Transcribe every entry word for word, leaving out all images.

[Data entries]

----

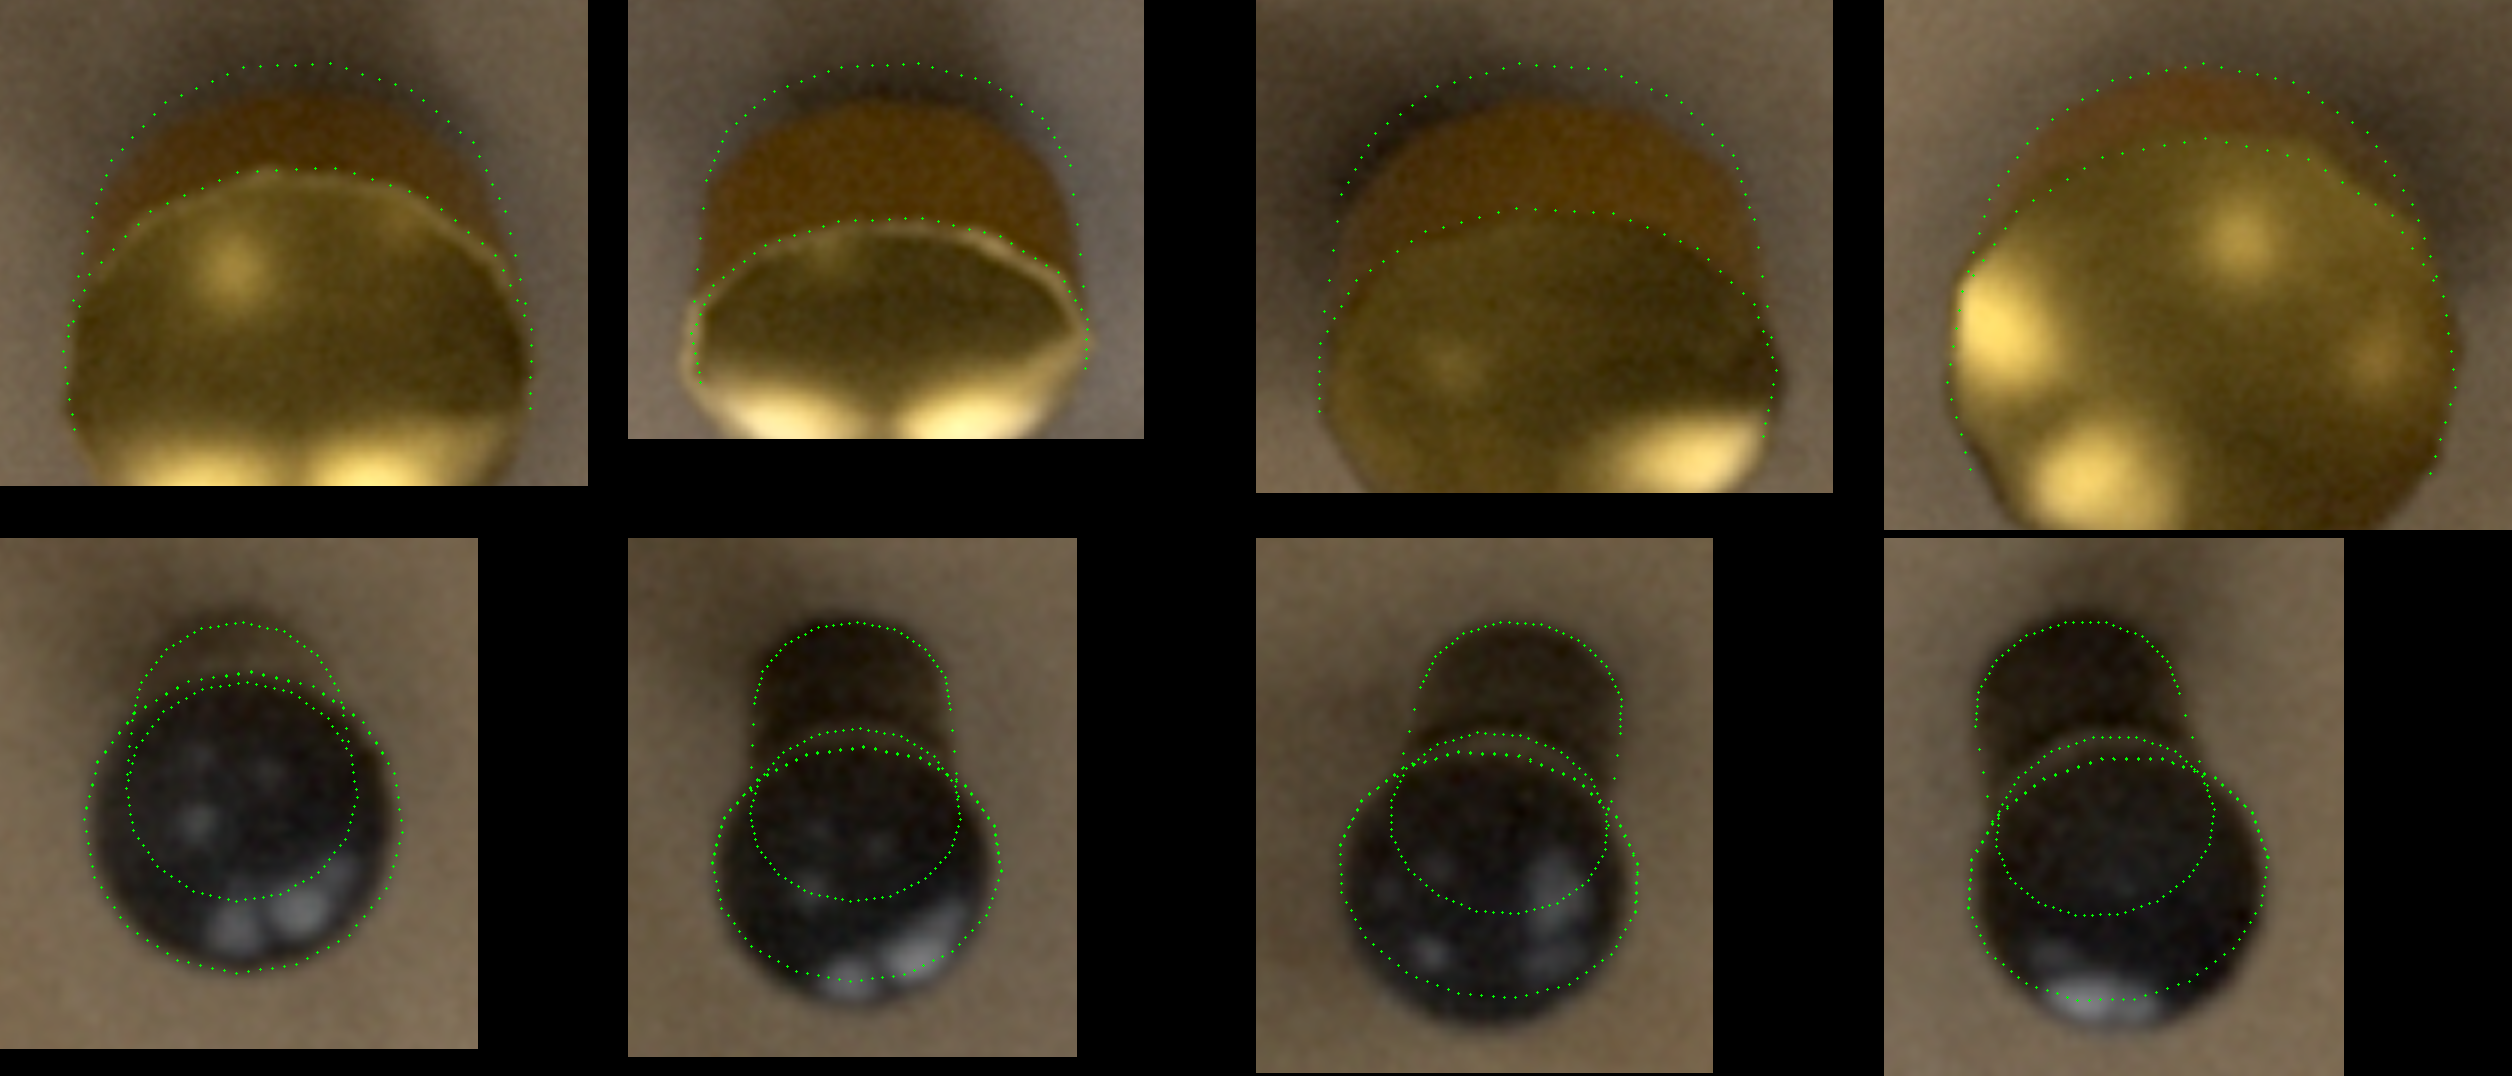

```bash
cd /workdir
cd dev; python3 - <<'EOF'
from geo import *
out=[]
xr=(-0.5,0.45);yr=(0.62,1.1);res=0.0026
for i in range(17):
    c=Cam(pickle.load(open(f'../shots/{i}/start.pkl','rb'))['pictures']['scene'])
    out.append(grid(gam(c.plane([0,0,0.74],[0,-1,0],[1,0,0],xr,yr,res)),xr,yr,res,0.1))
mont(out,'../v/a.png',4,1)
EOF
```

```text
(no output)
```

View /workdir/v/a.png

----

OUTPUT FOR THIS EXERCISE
```bash
cd /workdir
cd dev; python3 - <<'EOF'
from geo import *
out=[]
xr=(-0.5,0.45);yr=(0.62,1.1);res=0.0026
for i in range(17):
    c=Cam(pickle.load(open(f'../shots/{i}/start.pkl','rb'))['pictures']['scene'])
    out.append(grid(gam(c.plane([0,0,0.74],[0,-1,0],[1,0,0],xr,yr,res)),xr,yr,res,0.1))
mont(out,'../v/a.png',4,1)
EOF
```

```text
(no output)
```

View /workdir/v/a.png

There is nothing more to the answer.